Uma parte da geração de direita que está hoje no poder ou o orbita teve
formação intelectual. Não aderiu a um partido apenas como quem adere a um clube
de futebol (embora muitas vezes aja como se o tivesse feito): casuisticamente,
por inércia, seguidismo ou tradição familiar. Tratou de encontrar leituras filosóficas
e políticas que fundamentassem a sua escolha ou inclinação natural.
Em muitos casos, deve dizer-se, a procura literária visou apaziguar a
suspeita instintiva e embaraçosa de que há algo de errado com o privilégio que
se tem ou ambiciona. O método consiste em soterrar a dúvida, o mal-estar, o escrúpulo
ou o remorso com umas dezenas de volumes e autores. Ao fim de uma curta
biblioteca, fica-se apto a considerar um bem universal a existência de ricos e classes
favorecidas. Faz-se até equivaler o pragmatismo capitalista (que opera no
pressuposto de que o homem é ambicioso por natureza e isso é inelutável) a uma
legitimação das castas.
Alguns dos que percorreram com empenho a biblioteca acreditam genuinamente
nela e desejam mesmo, com sinceridade e bons sentimentos, que ela funcione para
o bem geral. Outros frequentaram-na apenas o suficiente para obterem o seu
alibi. Se o ideário direitista se revelar um logro, tanto pior para a classe
média, desde que eles o possam continuar a apresentar como bibliografia
recomendada.
As jotas partidárias, contudo, funcionam numa lógica ainda mais
mesquinha, mesmo quando se servem — geralmente em segunda mão — da mesma biblioteca.
É por isso que a JS se pode equivaler, não só operacionalmente, à JSD e à JP: pela
lógica da seita que acomoda os movimentos, as estratégias, as tácticas e os
objectivos dos grupos. Aqui já não se trata de grupos ou classes socais tomados
intemporal e universalmente, mas de um conjunto delimitado e identificado de
elementos que se visa proteger e favorecer. A equivalência entre as jotas e as
claques de futebol, no estilo, nos valores e nos métodos, não é fútil.
Quando Hugo Soares e os cinco anónimos deputados da JSD propõem um
referendo sobre a co-adopção não estão a tentar ser irreverentes e ousados de
uma forma moderna (na sociedade actual, o conservadorismo é mais irreverente do
que o esquerdismo clássico e por isso alguns o adoptaram) — estão a ser
solidários e a agir em articulação com os seus irmãos jotas hoje no poder.
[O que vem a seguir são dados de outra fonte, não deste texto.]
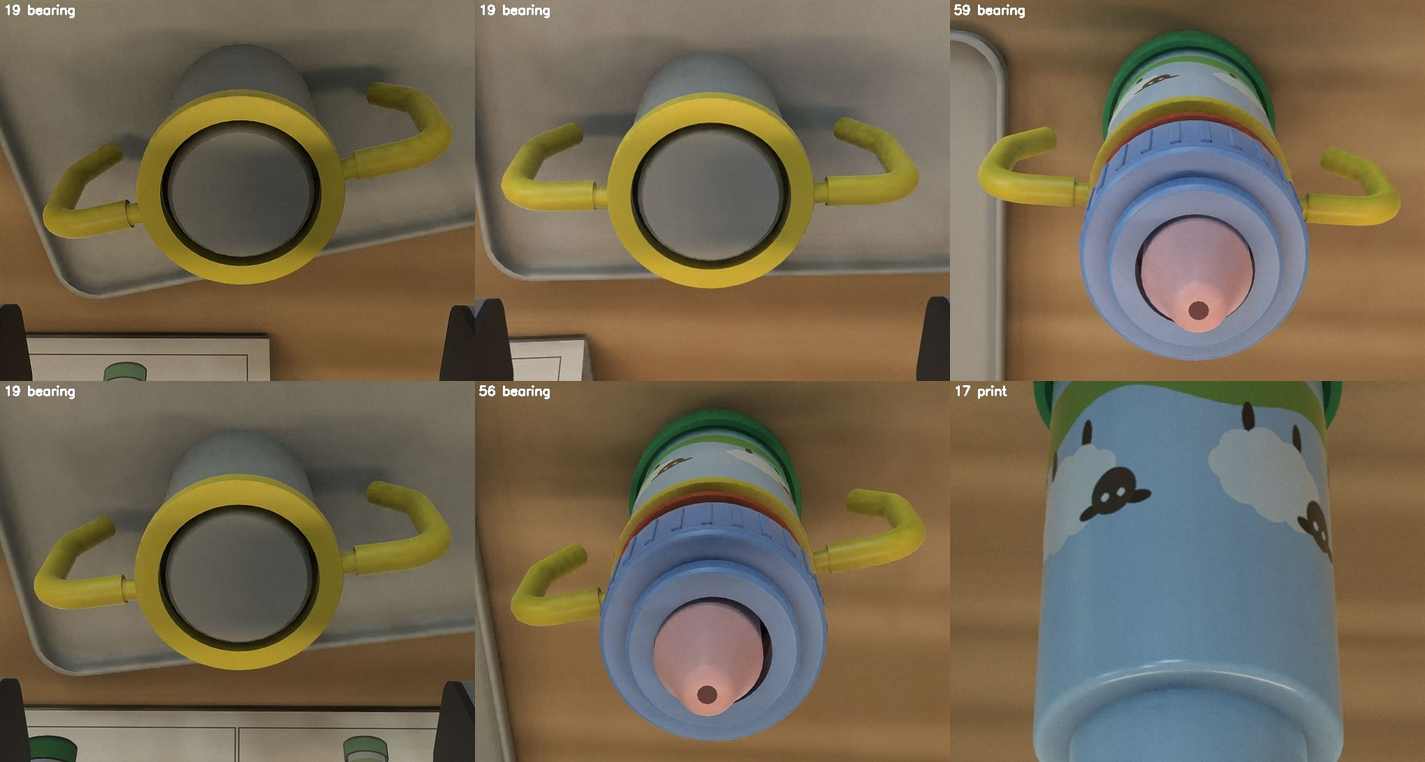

É
uma espécie de maçonaria ou Opus Dei, ainda que sem transversalidade partidária,
com circunscrição clubística. Os seus elementos devem mais lealdade à seita do
que ao partido, e muito mais do que à sociedade.
Que a recusa da co-adopção seja também uma das bandeiras conservadoras
é apenas uma coincidência feliz. O mais importante era a manobra dilatória — e
captar as atenções, obter protagonismo. Os valores ou princípios são instrumentos,
caprichos, ferramentas levantadas mais ou menos ao acaso do armário disponível
na sede partidária. Exceptuando um punhado de idealistas geralmente sem
expressão, os jotas apenas visam obter poder e privilégios dentro do sistema,
contra o resto da comunidade — esta é a triste realidade.